Wegen der „erheblichen Einschränkungen“, die dieser Raum auf suizidale
Häftlinge ausübt, sei das jedoch nur die äußerste Maßnahme. Der 26-Jährige
sei nach Gesprächen mit einer Psychologin in die niedrigschwelligere
Suizid-Präventionszelle verlegt worden, wo es auch Gegenstände wie Heizung
und Fenster gibt, „weil ein Suizid bei ihm von vornherein als
unwahrscheinlich beurteilt wurde“, sagt Bauer – „im Nachhinein eine
tragische Falschdiagnose.“ Eine Rund-um-die-Uhr-Videoüberwachung gibt es
allerdings auch in der Suizid-Präventionszelle. Wieso also ist nicht
aufgefallen, dass der Mann sich an seinem Fenster strangulierte? „Wir haben
eine Sicherheitszentrale mit 20 Monitoren, die immer mit zwei Leuten
besetzt ist“, sagt Bauer. Nur hätten die beiden Beamten auch noch andere
Aufgaben als Videoüberwachung, zumindest einer jedoch sitze immer vor den
Monitoren.
Nur vergangenen Samstag offenbar nicht: „In der Nacht klagte ein anderer
Insasse über starke Schmerzen und ein Krankentransport ins Krankenhaus
musste organisiert werden – in diesem Moment hatte man die
Suizid-Präventionszelle nicht zu 100 Prozent im Blick“, sagt Bauer.

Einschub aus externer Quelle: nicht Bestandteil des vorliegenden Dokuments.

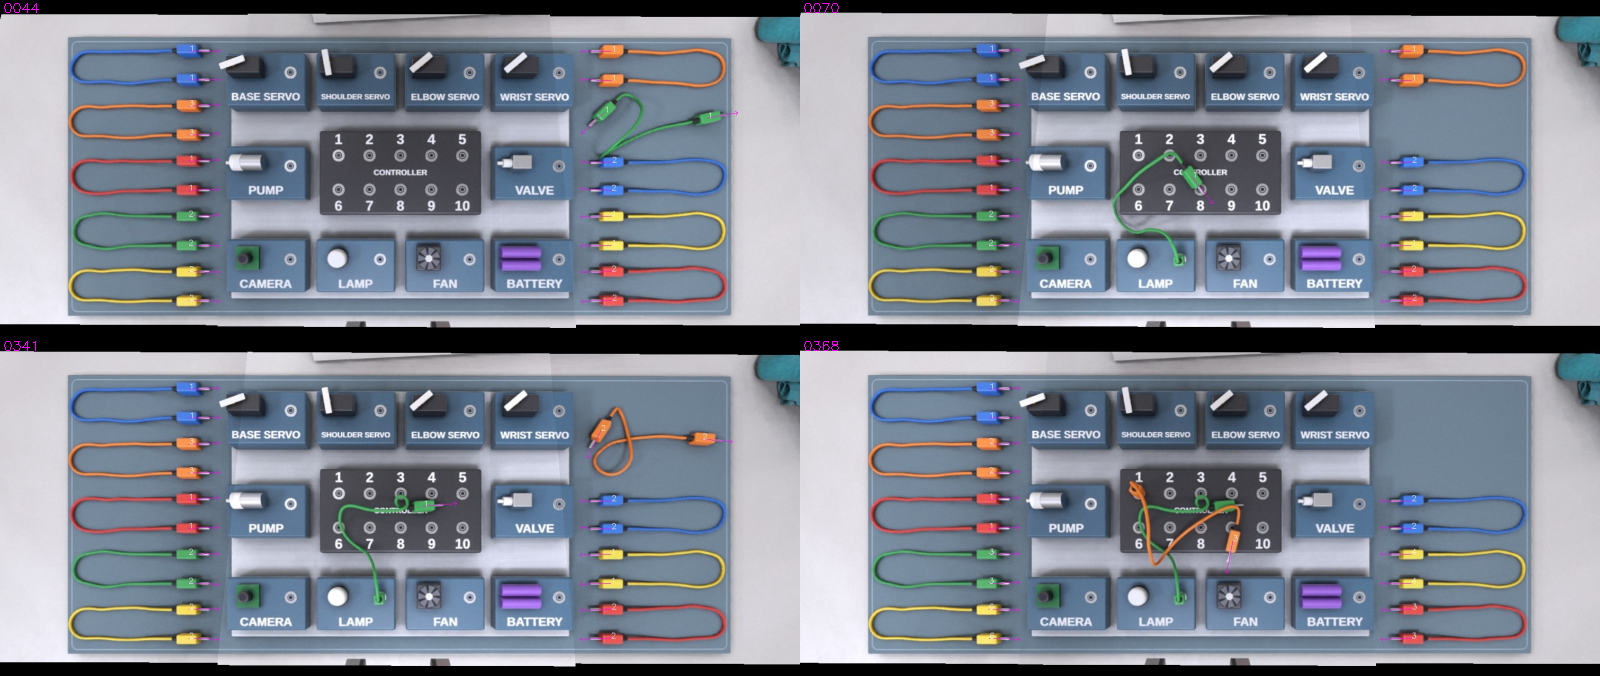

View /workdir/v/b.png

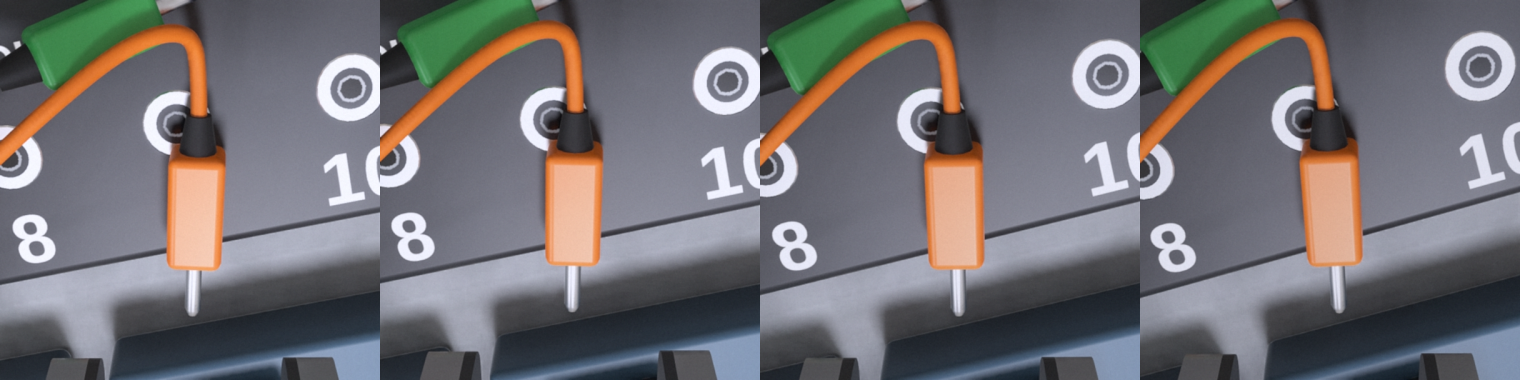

Als die Beamten den Mann leblos neben dem Bett auf dem Bauch liegen sahen,
habe man sofort Wiederbelebungsmaßnahmen eingeleitet. Woher der Gefangene
die Schnur hatte, kann Bauer nicht beantworten, zumal nun
Staatsanwaltschaft und Polizei die Ermittlungen übernommen haben.
Oberstaatsanwalt Passade bestätigt, dass nun ein
„Todesursachenermittlungsverfahren“ stattfinde, um die Umstände abzuklären
und ein Fremdverschulden auszuschließen. In den nächsten Tagen sei mit
einem Ergebnis zu rechnen.
Der 26-Jährige saß in Untersuchungshaft, weil er Anfang Dezember auf seine
Freundin im Bremer Stadtteil Gröpelingen mit einem Messer eingestochen und
diese schwer verletzt hatte. Die Frau ist inzwischen außer Lebensgefahr.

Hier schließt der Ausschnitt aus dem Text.